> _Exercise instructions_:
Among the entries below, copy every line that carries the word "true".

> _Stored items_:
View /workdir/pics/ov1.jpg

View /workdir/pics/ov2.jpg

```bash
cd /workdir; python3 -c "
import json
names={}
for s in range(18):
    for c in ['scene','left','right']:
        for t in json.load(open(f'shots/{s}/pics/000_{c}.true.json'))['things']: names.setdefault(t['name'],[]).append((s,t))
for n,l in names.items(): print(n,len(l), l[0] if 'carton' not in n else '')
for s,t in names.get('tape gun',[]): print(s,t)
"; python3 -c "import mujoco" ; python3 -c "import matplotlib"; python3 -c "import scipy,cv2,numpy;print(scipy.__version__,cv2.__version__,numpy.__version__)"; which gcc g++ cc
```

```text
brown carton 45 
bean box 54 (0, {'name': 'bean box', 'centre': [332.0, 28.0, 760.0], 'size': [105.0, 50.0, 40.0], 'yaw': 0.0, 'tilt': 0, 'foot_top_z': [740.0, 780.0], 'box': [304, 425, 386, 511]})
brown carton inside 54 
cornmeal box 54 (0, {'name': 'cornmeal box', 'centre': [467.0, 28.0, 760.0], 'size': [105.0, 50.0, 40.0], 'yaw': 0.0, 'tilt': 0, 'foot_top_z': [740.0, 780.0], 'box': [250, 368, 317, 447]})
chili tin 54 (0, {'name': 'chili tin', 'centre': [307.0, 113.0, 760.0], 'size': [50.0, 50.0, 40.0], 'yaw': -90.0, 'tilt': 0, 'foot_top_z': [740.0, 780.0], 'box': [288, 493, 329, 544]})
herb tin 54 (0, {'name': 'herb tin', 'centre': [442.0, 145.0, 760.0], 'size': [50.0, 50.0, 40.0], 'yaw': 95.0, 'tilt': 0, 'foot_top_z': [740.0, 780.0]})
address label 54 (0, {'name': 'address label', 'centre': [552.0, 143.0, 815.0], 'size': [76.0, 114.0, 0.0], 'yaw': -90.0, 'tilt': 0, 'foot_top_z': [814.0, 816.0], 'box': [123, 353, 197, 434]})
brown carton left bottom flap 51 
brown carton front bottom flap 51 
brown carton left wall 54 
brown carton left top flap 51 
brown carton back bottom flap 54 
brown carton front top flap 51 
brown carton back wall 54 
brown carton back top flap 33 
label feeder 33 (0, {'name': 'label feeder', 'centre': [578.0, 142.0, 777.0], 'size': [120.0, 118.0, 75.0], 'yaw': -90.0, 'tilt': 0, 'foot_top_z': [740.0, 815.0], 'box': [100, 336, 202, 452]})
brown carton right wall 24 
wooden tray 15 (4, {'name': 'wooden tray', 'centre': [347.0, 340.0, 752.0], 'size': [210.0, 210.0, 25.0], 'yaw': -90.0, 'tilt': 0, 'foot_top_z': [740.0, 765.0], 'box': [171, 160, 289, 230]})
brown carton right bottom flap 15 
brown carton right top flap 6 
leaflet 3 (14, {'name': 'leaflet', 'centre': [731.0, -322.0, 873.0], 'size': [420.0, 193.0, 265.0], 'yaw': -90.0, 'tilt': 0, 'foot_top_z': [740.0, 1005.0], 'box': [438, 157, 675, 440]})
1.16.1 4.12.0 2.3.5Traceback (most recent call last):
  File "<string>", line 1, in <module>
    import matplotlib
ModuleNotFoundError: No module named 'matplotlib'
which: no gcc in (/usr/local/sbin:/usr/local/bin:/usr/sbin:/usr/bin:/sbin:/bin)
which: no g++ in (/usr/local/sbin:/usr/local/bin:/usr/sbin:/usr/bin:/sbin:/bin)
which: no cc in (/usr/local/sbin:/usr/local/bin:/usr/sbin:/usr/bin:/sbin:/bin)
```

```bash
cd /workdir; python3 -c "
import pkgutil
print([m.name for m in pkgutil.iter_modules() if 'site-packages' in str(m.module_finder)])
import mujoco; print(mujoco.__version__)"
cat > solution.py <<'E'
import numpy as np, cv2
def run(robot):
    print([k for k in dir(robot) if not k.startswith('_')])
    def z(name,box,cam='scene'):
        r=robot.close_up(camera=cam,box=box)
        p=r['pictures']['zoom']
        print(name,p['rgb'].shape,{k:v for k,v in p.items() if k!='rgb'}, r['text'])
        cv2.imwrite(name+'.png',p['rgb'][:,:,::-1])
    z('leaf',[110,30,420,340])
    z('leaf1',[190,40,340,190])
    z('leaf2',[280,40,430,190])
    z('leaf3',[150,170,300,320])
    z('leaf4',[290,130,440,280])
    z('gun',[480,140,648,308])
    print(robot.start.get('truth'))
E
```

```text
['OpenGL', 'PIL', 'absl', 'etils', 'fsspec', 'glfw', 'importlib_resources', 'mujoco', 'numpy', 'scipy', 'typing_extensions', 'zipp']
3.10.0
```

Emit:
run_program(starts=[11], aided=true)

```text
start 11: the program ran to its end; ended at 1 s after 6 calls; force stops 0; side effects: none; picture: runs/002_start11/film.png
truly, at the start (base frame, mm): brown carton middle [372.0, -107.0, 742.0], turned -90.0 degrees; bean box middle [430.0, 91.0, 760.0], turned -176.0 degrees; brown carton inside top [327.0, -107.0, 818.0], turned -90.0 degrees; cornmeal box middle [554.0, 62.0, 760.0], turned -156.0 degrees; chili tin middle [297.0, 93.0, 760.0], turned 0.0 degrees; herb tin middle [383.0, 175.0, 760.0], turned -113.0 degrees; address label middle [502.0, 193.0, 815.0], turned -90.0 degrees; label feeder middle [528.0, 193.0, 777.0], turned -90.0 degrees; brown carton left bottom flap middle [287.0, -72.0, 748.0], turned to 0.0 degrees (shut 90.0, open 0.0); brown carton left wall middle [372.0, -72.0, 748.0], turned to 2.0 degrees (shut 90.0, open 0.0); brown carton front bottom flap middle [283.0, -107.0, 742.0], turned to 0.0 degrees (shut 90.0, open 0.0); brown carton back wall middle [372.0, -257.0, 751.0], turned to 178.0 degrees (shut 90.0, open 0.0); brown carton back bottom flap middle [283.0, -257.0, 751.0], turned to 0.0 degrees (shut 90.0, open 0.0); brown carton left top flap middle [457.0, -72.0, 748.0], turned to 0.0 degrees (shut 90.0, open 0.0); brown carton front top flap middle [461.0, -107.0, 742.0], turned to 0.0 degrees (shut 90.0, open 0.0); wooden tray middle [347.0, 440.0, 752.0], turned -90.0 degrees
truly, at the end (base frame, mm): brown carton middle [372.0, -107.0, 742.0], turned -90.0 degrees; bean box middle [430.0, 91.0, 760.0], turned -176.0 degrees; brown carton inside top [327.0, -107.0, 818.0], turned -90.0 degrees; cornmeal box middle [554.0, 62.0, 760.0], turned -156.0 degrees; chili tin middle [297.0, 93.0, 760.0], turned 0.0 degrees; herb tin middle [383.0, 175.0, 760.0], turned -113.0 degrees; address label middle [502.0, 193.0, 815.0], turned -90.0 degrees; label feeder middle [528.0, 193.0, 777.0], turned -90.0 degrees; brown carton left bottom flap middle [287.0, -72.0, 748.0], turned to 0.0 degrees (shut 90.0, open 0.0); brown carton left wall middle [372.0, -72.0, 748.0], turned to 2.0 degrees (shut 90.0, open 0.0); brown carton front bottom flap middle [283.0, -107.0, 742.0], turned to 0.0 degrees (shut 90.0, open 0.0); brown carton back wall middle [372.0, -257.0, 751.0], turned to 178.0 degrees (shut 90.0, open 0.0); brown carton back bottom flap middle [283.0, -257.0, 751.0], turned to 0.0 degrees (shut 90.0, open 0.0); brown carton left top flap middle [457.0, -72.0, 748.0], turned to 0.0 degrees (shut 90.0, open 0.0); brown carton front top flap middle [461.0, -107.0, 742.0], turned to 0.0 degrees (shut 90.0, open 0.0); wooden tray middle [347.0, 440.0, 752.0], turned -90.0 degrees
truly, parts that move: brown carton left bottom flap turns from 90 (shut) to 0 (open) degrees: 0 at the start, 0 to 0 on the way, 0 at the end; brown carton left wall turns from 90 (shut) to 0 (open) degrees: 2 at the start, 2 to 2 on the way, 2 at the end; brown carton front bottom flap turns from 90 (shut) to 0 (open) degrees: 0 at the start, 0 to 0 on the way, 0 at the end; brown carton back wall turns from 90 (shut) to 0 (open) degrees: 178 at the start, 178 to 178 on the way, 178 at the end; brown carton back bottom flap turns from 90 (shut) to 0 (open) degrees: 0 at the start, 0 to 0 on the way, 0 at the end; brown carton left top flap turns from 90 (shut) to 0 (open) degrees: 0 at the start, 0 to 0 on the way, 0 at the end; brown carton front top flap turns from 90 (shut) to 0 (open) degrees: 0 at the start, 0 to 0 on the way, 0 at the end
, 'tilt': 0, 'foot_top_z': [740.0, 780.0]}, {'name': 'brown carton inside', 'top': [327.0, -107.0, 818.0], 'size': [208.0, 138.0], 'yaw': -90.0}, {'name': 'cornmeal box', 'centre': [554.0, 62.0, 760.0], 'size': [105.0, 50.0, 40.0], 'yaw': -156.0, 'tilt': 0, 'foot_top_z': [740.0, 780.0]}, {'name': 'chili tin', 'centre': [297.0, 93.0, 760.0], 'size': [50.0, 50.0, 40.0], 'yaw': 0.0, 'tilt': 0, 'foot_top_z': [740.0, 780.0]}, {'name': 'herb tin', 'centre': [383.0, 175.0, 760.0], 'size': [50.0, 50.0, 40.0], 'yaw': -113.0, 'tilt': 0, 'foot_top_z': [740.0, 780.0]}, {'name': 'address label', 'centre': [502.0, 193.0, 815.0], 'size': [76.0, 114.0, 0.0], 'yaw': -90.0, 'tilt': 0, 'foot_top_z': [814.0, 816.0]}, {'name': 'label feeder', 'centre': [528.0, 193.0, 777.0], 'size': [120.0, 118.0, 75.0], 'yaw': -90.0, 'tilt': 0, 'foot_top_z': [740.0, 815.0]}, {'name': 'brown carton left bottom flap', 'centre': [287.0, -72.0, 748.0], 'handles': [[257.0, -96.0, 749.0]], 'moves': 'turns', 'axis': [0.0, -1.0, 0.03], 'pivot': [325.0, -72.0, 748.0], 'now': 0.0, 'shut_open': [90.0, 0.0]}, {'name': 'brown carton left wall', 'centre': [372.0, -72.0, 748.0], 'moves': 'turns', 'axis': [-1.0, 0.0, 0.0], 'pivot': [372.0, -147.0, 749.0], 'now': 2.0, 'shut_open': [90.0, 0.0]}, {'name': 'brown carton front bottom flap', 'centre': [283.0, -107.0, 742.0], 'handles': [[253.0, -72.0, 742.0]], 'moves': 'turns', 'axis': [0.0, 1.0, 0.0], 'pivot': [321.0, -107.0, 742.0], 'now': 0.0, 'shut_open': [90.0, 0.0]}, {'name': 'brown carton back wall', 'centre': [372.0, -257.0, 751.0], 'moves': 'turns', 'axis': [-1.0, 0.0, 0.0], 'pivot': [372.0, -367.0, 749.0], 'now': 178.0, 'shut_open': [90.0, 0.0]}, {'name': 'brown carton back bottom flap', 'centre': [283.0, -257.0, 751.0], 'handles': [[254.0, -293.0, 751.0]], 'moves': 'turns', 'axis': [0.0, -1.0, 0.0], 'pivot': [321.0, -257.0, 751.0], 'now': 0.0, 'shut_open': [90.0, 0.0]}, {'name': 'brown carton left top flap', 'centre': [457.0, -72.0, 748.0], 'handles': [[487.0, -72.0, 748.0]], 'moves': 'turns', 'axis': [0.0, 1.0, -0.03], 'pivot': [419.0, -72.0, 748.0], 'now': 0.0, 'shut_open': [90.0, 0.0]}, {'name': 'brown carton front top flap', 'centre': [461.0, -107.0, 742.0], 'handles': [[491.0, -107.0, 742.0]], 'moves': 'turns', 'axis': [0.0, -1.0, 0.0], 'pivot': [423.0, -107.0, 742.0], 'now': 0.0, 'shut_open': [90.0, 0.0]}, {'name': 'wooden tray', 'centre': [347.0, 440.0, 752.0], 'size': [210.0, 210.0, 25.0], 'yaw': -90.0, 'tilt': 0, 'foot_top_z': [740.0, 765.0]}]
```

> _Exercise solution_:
        for t in json.load(open(f'shots/{s}/pics/000_{c}.true.json'))['things']: names.setdefault(t['name'],[]).append((s,t))
run_program(starts=[11], aided=true)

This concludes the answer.